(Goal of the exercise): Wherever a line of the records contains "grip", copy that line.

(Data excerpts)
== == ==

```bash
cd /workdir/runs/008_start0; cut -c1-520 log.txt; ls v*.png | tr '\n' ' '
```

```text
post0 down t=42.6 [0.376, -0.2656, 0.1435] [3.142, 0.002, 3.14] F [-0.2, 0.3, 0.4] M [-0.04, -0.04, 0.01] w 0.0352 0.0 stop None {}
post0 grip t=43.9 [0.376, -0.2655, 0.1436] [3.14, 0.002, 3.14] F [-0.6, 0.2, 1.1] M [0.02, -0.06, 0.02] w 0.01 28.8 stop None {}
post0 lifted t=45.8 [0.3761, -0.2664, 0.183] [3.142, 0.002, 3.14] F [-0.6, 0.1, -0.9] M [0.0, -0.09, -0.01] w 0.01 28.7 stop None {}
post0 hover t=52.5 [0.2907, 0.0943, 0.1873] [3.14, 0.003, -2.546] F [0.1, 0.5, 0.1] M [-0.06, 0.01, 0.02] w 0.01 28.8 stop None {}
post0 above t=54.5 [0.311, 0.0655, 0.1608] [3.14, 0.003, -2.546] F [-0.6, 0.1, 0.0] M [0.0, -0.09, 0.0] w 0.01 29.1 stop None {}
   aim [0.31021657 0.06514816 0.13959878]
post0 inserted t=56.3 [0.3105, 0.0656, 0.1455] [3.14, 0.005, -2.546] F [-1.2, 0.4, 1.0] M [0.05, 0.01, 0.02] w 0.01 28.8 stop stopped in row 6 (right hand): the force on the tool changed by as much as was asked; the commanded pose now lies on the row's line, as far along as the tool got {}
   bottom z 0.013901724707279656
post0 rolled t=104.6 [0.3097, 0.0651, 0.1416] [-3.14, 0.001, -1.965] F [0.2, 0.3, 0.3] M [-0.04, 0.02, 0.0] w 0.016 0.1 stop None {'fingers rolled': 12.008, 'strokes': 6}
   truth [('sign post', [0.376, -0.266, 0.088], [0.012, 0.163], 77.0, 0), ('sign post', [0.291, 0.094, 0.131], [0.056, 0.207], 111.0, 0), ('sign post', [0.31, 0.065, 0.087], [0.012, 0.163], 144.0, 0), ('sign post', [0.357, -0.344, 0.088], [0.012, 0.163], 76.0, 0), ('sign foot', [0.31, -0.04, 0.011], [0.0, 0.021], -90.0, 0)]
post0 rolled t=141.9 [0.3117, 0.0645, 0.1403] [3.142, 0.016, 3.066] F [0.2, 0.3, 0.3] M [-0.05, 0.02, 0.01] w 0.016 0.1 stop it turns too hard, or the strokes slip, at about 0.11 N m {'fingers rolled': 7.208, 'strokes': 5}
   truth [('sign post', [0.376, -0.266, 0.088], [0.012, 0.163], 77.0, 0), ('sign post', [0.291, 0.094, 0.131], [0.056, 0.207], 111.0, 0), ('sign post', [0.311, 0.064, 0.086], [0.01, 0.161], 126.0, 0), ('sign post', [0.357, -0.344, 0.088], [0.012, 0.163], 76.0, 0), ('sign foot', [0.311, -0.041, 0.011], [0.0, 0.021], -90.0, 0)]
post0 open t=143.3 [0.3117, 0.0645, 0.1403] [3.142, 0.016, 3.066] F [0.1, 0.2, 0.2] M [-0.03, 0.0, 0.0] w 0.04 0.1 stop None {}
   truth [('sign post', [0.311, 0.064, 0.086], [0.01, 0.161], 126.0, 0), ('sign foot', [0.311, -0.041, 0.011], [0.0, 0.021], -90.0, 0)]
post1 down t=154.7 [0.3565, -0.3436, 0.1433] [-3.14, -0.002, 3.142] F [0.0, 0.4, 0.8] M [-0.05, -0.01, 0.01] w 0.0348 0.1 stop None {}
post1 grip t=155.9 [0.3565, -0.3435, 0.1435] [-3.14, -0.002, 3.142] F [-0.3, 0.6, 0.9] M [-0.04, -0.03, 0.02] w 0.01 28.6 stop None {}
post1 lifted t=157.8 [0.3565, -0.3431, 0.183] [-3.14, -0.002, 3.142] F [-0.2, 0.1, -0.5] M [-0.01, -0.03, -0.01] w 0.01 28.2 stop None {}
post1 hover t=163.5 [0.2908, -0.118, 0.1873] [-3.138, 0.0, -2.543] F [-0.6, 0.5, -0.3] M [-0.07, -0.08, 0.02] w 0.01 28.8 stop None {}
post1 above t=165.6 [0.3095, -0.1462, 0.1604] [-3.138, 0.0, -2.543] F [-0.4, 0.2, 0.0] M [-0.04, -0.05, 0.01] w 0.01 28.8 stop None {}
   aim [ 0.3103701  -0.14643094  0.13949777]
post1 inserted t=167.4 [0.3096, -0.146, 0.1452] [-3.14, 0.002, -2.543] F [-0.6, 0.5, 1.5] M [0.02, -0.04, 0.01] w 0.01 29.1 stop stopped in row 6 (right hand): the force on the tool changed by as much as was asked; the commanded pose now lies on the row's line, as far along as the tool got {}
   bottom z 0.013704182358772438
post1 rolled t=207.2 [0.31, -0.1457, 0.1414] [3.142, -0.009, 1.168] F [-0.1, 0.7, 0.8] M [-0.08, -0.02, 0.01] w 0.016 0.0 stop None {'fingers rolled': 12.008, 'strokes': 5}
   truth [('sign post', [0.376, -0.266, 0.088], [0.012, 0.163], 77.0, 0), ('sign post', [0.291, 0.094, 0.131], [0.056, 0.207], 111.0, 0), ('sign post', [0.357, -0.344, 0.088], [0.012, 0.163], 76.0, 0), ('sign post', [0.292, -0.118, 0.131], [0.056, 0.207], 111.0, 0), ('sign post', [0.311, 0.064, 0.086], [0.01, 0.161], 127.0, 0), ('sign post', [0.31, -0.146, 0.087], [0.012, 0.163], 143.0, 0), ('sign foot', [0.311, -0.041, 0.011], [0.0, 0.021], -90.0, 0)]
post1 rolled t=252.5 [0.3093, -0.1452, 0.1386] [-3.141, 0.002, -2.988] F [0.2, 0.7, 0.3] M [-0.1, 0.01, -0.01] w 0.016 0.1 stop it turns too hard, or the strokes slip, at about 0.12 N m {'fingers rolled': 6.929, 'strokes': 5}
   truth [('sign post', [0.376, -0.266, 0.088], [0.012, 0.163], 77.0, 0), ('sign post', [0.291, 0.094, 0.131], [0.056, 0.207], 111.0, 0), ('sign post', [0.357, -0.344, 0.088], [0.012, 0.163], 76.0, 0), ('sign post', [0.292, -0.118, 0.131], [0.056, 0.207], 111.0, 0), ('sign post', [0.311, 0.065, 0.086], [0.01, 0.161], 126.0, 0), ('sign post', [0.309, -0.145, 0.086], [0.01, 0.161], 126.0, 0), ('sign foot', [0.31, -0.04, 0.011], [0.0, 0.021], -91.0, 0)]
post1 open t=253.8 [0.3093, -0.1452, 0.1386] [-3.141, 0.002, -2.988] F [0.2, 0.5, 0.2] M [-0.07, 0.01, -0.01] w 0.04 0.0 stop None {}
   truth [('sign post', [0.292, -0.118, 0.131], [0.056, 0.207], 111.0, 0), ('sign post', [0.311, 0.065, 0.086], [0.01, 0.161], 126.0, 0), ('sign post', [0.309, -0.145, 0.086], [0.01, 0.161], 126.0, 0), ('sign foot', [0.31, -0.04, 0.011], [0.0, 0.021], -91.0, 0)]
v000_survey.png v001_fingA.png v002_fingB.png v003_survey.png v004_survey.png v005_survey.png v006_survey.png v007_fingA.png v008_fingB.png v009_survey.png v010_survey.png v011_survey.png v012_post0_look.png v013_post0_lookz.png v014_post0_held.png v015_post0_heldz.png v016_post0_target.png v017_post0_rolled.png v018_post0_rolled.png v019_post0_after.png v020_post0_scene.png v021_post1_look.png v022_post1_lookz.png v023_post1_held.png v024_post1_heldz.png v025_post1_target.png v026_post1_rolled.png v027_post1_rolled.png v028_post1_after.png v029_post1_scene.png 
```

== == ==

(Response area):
post0 grip t=43.9 [0.376, -0.2655, 0.1436] [3.14, 0.002, 3.14] F [-0.6, 0.2, 1.1] M [0.02, -0.06, 0.02] w 0.01 28.8 stop None {}
post1 grip t=155.9 [0.3565, -0.3435, 0.1435] [-3.14, -0.002, 3.142] F [-0.3, 0.6, 0.9] M [-0.04, -0.03, 0.02] w 0.01 28.6 stop None {}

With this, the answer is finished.